There’s so much I see about him now that I didn’t before: his dual insecurity and hubris, his blatant manipulations and justifications. He had a tendency to separate himself from his actions as if his affection occurred in a vacuum. His world was that of blue blood ease, pretty girls at his fingertips. Waiting for his calls, I felt like an actor in need of direction. We argued about everything, so much that it became a necessity for me to be able to emote any insecurity through not-so-thinly veiled blows. In off-campus basements, the boy I knew turned into a blank canvas for people who gleaned from the confidence of knowing they were from a class of unimaginable wealth.

The end came just as sporadically as the beginning. Some version of the same fight about promises broken and lack of respect turned into the perfect weapon to call me crazy. At last, I could assume a role and do it justice. 

In the present, just as the many girls before me, and I’m sure after me, I was dismissed from his line of vision. Erasure in the form of a casual walk-by. 

I called my best friend crying. 

“But Julia, he was wearing that navy sweater.” 

“But Julia, he was wearing JEANS.”

“But Julia, what if I don’t feel that way about someone ever again.”

Even now when I sit down to categorize my pain into neat little paragraphs for this article, I struggle to form the descriptions necessary to let you in. Because ultimately that's what he took from me–some semblance of both a true understanding of the nature of his relationship to me and my relationship to me. 

So yes, I’m good at the Taylor Swift style fragments and poignant vignettes. I’m not so good at specificity. Although I’m sure I hit all the right surface notes, the past me deserves more, and yet I can’t quite give it to myself with this piece. I’m the author but I still wait for him to come and add to the story. I think I have to learn to live with that. 

I know deep down that I am no longer the same person that I was three years ago. 

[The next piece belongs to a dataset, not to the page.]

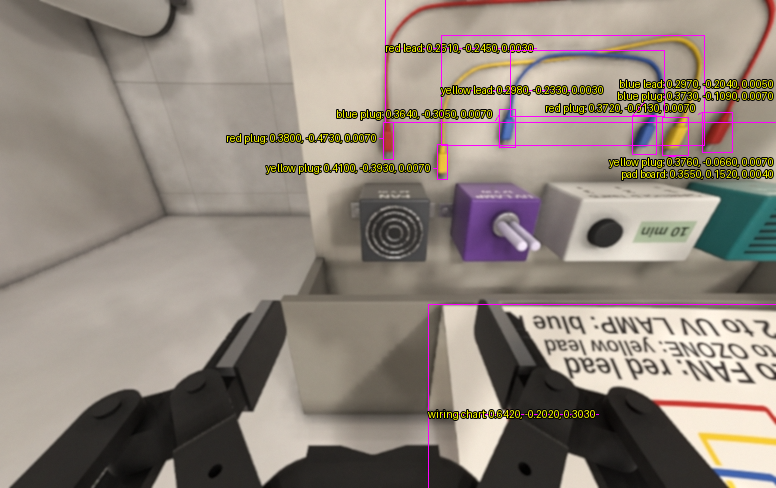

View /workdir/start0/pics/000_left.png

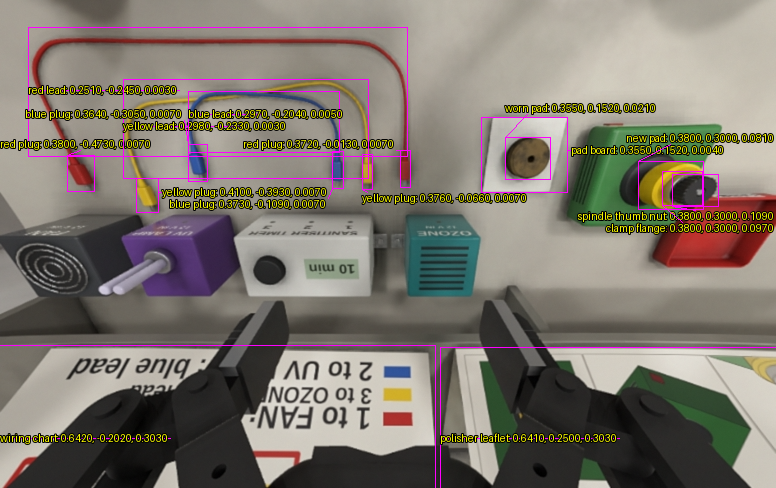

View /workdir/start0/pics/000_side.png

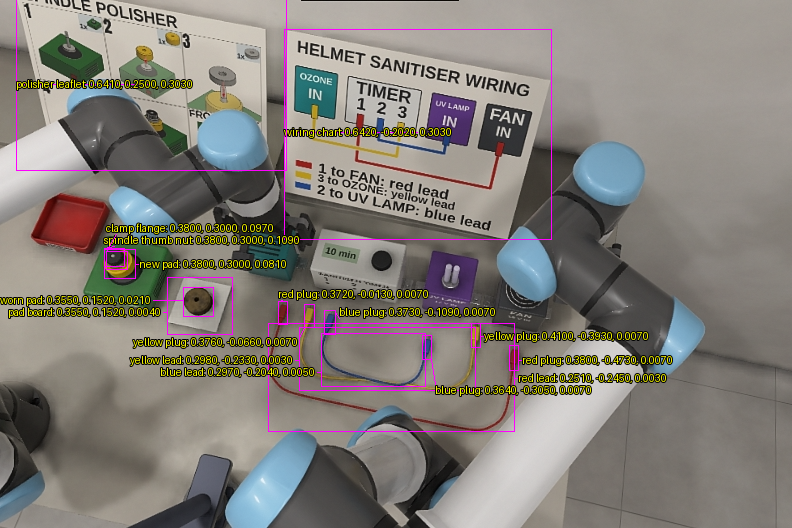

Time moves despite the visceral pain, it doesn’t wait for your apology or theirs. With their absence, you have to start talking to yourself again. You have to ask yourself: What did I see in them to begin with? You have to confront the “you” that dated them or loved them. For women it’s often the assumption of fault or blame. Shouldering what they did wrong on your shoulders. Maybe we start to think about who we let into our lives and how much gravity that can have–what exactly are we running from when we run from our ex? Why do we punish ourselves for feeling “too much”?

The me in the garden on Thursday was breathless. My hair stuck out from the sides of my hoodie, my spandex was most certainly out of order, and I had to stop to tie my shoelaces twice. For a few seconds I felt as powerless as when I was when I was with him. On the phone, my best friend told me to sit down on a bench and try to write. Up until this article I have denied myself this chance. I told myself that I wasn’t ready to address the events of the past. I know it’s not just me who thinks that they have to have the events of their lives dissected and arranged perfectly in order to have any rights over them. I may not have the razor sharp insight I’d like but I accept that uncertainty. I hope you can welcome yours.